The key is listening for the null that's through the target and it usually happens from one direction. That, the tone change, and just general experience, is what tells you which ones to leave alone. And something I've said forever is work your way to using fairly high sense and low disc, get used to it at that setting, and then basically lock it in for good. When you use the same settings it's like creating a base to work off of and you begin to understand the most subtle changes. The people who change settings, or worse programs, or even worse detectors, are always fighting to learn these little things and will probably never get there.

IP,

SHHHH, don't give away all the secrets! Leaves more deep silver and less rusty nails for us.

Greg
 
The key is listening for the null that's through the target and it usually happens from one direction. That, the tone change, and just general experience, is what tells you which ones to leave alone. And something I've said forever is work your way to using fairly high sense and low disc, get used to it at that setting, and then basically lock it in for good. When you use the same settings it's like creating a base to work off of and you begin to understand the most subtle changes. The people who change settings, or worse programs, or even worse detectors, are always fighting to learn these little things and will probably never get there.

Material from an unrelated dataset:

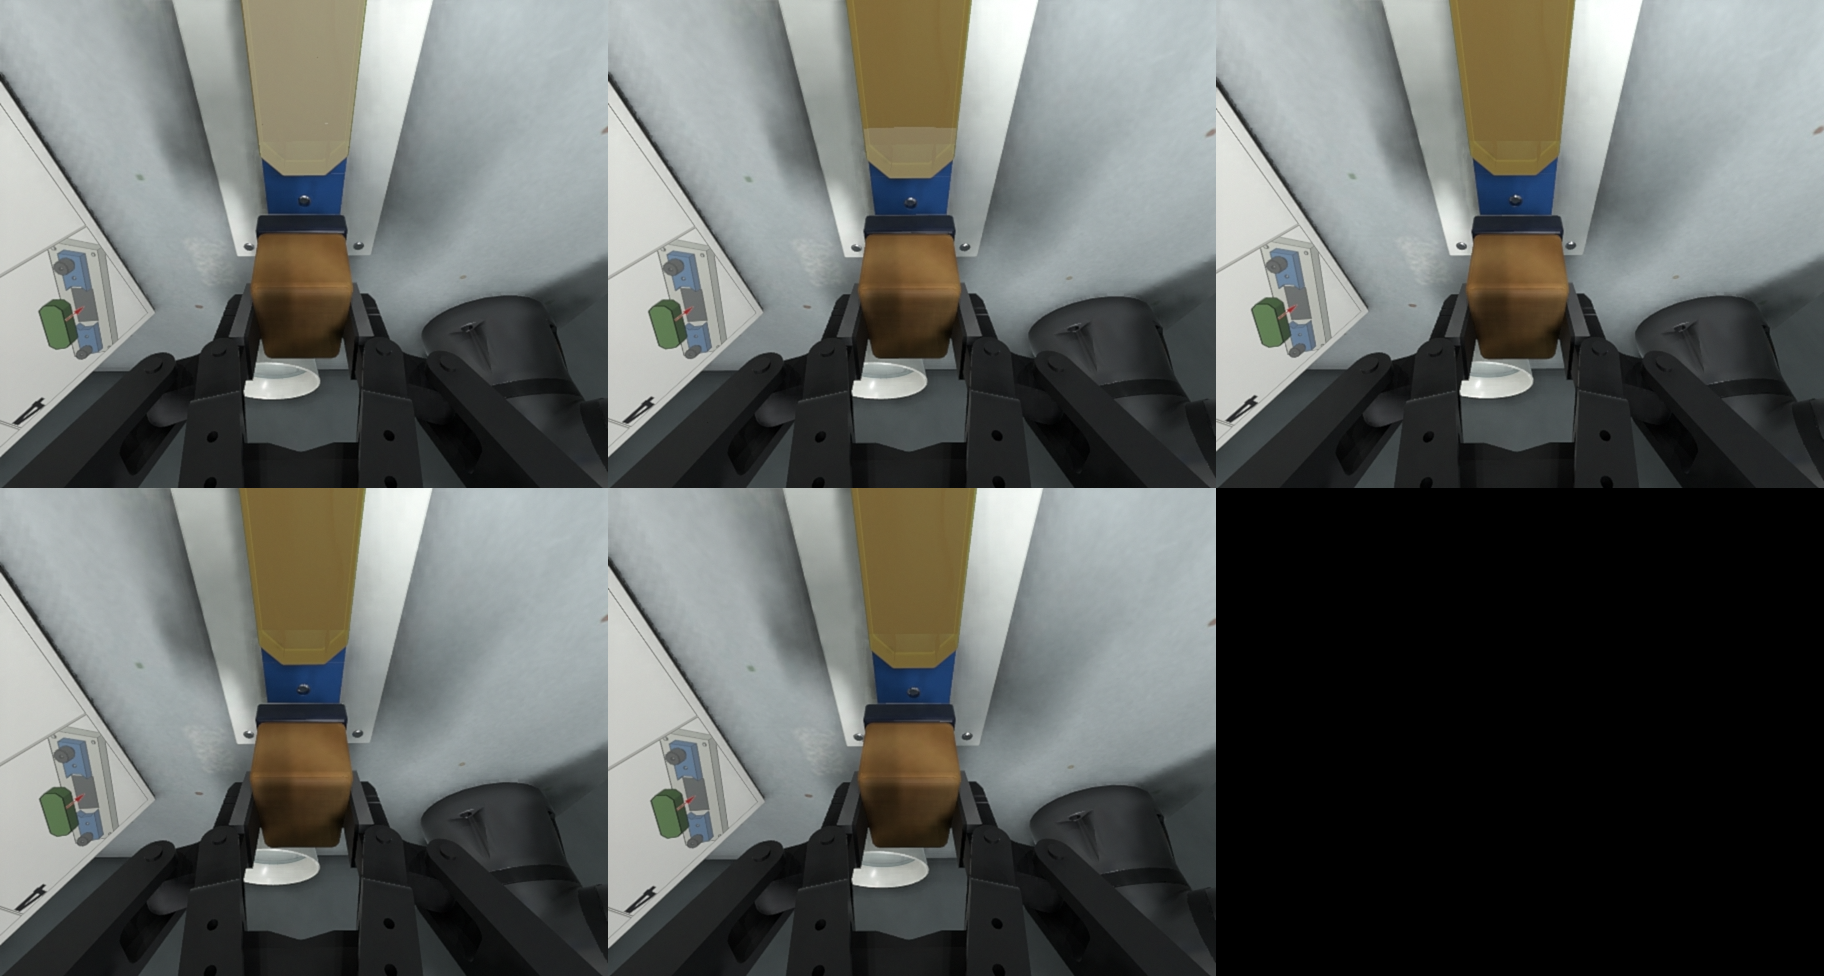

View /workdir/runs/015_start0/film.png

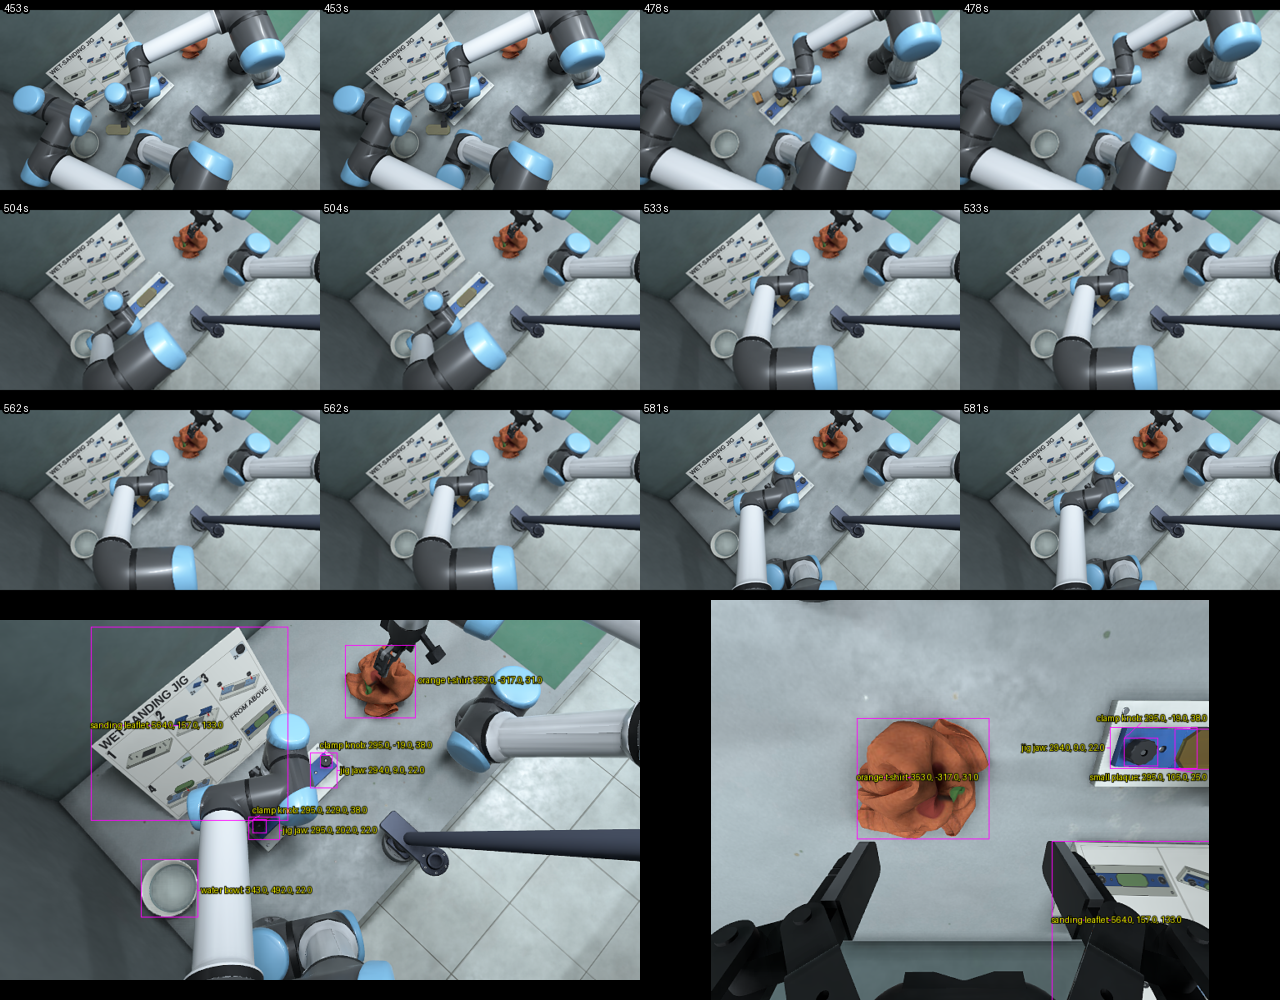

Sounds good thanks for the info Patch. I have been hunting the 1952 high school all year and all I got so far was 2 silver dimes and 2 silver rings. (And all the clad that comes with it.) Feel like somethings not right with my Etrac settings sometimes:roll: I currently run Andys pattern now. Been messing around with deep on deep off, trash on trash off, I like Multi tones..Sens Auto +3 its gets up around 26-28 while hunting...Dunno
 
I was finding green quarters right next to iron at Malibu this past Friday. You just have to learn what the machine is telling you, forget the numbers and just listen.
 
How do you know the null is not a piece of iron right next to the silver dime???

Use the "minelab wiggle". If you suspect coins next to ferrous, then using a 1-2 inch wiggles of the coil as you slowly move over the target will typically get you a clean hit in one tiny area. The biggest giveaway on these is that you can get a clean hit, but the pinpoint keeps centering over the NULL. If you can get a wiggle hit, and you have a response on that spot in point (even if it gets stronger as you move away) then you should dig. Nails and wire will still fool you occasionally, but using this method, I have pulled some nice silver that others walk away from.

This method doesn't work well on deep coins. Anything close to or deeper than 6 inches needs a wider wiggle which defeats it's use next to iron.
 
The etrac will give a high pitch and then a null on a nail. In all metal it will give you a low grunt. always ignore any 50 con signals, they are always rusty iron. switch to all metal (blank screen) if you are not sure and it will grunt low every time.
 
always ignore any 50 con signals, they are always rusty iron.

Not at our SOCAL beaches. I hit green crusty clad quarters that bounce between 1-50 and 12-29 up to 12-48. Depends on the mineralization and there is that "halo" effect that often comes with time in the ground.
 
I still find the Long for the Multi-Tone works well in iron areas, and a small coil. The one place I am hunting had the original house burn down, so I am going to do some under the house hunting, because many ties they built the new houses on the old foundations here.